The development of this short film started with the goal of showing an impossible "reality" in a realistic way with a 3d animation. I also had the idea of using optical illusions and various effects. However, I didn't want to just put one effect after another but I wanted to tell a story. The next step was to look for optical illusions that would work in a realistic, animated environment and could also be part of telling the story.

There are no cuts in this film, everything is shown by a continuous camera movement. Yet storywise the film is split into 5 scenes. There is more information on each scene including references to works of artists that have inspired me and some technical details.

1: Vase and Face
2: Flowerpot and Heart
3: Painter's Tools
4: Woman at the Window
5: Reunion in the Painting

 

Vase and Face

The starting point of the story is the vase that shows two faces in its negative. This optical illusion is also known as Rubin-Vase (named after psychologist Edgar Rubin). First examples already appeared in the 18th century.
I tried to do an animated version of this illusion and let the faces interact (kiss). Finally one face (the man) leaves the vase which symbolizes the separation.

Technically the animation of the vase is done this way:
The vase is made out of splines. These splines, which form the contour of the vase and thus the faces, are animated. I wanted to achieve the impression of the vase being formed on a turning turntable. The vase itself couldn't be turned because this would have made it impossible to animate the vase. Therefore the bump and displacement maps that form the typical bumps and grooves are turned around the object.


 

Flowerpot and Heart

The camera shows a lonely sunflower and an empty saucer. Immediately it is revealed what has happened to the other flower. It is lying on the floor among the broken pieces of the flowerpot. The camera circles around and reaches a position where the pieces form a new object - a heart.

Two artists and their works have inspired me to do this scene:
Felice Varini (left) and Shigeo Fukuda (right, Piano in the mirror). Their works reveal a meaningful entirety when they are viewed from one specific position. Viewed from somewhere else their works only show meaningless jumble.

 

 

Painter's Tools

This scene shows various cans and tools. The camera passes by a few brushes and one of them seems to paint in the air. Yet the paint flows down on the wall and covers a small painting. This paradox is achieved by a very specific camera work and the right perspective. The paint actually is on the wall, but from the camera's view it seems as if the brush was the source of the paint.

There are a lot of optical illusions that make use of perspective paradoxes.

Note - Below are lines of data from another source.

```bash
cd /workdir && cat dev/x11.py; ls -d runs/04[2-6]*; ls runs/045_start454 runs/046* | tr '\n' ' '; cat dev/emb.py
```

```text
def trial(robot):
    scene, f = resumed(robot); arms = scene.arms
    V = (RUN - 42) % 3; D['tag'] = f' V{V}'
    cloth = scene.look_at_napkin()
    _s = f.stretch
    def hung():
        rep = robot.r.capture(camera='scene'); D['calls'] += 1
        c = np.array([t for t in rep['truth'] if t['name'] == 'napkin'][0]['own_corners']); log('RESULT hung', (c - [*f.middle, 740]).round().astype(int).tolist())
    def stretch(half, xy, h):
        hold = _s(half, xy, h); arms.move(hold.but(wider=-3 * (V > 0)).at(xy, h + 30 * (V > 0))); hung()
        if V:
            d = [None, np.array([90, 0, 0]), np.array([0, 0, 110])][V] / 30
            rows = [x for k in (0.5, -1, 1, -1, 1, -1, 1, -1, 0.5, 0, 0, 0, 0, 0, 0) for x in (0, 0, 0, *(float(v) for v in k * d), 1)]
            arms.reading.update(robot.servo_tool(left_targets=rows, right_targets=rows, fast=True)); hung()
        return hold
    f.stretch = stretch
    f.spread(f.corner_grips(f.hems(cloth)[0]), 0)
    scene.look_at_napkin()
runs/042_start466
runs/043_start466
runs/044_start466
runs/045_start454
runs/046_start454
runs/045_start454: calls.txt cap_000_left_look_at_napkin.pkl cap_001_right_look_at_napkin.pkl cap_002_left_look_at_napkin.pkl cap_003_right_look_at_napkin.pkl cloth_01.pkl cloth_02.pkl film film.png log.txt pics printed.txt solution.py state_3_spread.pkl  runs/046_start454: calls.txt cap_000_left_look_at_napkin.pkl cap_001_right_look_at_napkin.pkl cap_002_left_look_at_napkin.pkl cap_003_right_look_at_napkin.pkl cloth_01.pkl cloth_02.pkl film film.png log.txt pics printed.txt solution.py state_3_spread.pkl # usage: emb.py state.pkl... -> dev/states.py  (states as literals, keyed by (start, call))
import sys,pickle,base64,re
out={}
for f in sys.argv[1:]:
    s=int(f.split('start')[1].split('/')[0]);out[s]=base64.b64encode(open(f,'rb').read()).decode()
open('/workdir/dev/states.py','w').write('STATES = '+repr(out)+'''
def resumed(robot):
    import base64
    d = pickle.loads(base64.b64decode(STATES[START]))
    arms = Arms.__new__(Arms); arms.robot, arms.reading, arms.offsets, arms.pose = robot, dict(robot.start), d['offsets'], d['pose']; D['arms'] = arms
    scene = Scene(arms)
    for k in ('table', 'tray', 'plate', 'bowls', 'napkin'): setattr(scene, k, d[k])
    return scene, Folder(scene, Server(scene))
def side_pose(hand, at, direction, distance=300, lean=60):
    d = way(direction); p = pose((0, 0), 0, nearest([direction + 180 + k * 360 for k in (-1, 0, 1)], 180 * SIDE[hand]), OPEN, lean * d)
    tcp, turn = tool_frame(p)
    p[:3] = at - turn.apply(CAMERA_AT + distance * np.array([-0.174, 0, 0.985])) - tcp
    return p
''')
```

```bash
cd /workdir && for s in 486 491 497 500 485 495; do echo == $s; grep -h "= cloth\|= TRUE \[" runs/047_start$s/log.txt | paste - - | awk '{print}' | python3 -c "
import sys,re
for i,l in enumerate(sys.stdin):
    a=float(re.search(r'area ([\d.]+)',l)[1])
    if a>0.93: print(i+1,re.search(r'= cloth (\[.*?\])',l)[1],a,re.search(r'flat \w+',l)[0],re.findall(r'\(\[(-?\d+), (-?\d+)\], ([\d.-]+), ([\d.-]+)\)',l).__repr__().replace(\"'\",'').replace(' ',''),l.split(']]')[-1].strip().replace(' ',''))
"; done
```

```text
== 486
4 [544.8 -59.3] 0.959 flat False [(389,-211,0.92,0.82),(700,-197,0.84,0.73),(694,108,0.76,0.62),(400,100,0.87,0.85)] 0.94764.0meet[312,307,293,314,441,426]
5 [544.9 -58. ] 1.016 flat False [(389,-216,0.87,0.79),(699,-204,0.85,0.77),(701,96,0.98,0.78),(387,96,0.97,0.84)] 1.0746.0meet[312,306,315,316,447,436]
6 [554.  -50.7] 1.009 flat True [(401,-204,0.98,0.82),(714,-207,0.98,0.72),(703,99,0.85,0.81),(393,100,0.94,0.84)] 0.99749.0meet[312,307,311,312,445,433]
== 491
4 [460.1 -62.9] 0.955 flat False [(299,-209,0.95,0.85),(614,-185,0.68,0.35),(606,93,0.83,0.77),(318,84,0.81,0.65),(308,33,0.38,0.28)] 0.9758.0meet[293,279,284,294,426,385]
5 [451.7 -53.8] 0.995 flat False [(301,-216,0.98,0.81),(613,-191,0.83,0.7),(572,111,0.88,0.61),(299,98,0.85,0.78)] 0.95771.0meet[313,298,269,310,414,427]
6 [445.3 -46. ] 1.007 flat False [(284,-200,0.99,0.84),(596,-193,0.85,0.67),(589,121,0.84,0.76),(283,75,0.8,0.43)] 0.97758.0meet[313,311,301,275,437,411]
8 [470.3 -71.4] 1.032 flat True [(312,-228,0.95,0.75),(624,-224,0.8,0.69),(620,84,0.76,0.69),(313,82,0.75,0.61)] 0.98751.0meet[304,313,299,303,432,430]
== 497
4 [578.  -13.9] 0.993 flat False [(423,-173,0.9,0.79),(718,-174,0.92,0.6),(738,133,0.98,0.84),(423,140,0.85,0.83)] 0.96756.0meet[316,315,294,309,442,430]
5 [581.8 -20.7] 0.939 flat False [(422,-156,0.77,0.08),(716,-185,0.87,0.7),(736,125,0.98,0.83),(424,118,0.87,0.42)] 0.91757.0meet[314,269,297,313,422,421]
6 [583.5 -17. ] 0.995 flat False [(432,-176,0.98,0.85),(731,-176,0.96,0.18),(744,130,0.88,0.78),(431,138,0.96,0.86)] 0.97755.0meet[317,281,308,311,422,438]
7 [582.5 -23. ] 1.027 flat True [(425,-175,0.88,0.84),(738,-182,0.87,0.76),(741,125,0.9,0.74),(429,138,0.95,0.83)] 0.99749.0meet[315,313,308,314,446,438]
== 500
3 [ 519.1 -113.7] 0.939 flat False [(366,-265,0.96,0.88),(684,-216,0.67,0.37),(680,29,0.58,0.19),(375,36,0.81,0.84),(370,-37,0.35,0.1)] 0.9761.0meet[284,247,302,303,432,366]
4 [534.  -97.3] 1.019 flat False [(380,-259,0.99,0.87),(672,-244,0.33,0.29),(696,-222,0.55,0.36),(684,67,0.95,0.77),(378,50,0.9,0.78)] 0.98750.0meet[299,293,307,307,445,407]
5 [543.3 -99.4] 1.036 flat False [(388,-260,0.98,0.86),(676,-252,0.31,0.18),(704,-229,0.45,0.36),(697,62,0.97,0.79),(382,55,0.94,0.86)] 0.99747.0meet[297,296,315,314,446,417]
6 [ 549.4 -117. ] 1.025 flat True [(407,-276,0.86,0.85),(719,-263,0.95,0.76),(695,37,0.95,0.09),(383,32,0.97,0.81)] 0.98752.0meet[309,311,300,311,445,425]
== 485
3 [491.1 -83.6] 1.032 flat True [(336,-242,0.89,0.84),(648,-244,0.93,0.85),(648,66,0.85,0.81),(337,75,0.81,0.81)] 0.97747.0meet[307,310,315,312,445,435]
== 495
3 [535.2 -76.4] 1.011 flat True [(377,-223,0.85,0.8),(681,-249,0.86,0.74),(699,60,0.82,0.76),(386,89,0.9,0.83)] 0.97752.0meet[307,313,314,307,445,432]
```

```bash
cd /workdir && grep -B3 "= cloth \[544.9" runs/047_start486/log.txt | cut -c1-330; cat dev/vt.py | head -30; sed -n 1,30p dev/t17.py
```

Well known are the works of MC Escher. The interesting thing is that these paradoxes can be built in reality, even with Lego. But they only work from one specific perspective. The Penrose Triangle is another paradox. The picture below shows one possible construction.


 

Woman at the Window

This scene is a variation of the effect that objects viewed from a specific position form a new object. A drawing of Sandro del Prete (left) gave me the idea of using that in the short film too as it fits very well storywise.


 

Reunion in the painting

The short film ends in the painting that first works as some kind of X-ray screen showing another reality in a painted way. The man is coming home and the couple immediately embraces. The camera moves into the painting, shows the reunited sunflowers and finally the finished vase.

The painted sequences were rendered like the others and then filters were applied using batch processing in Photoshop. AfterEffects was used to do the compositing. The characters were animated using Character Studio.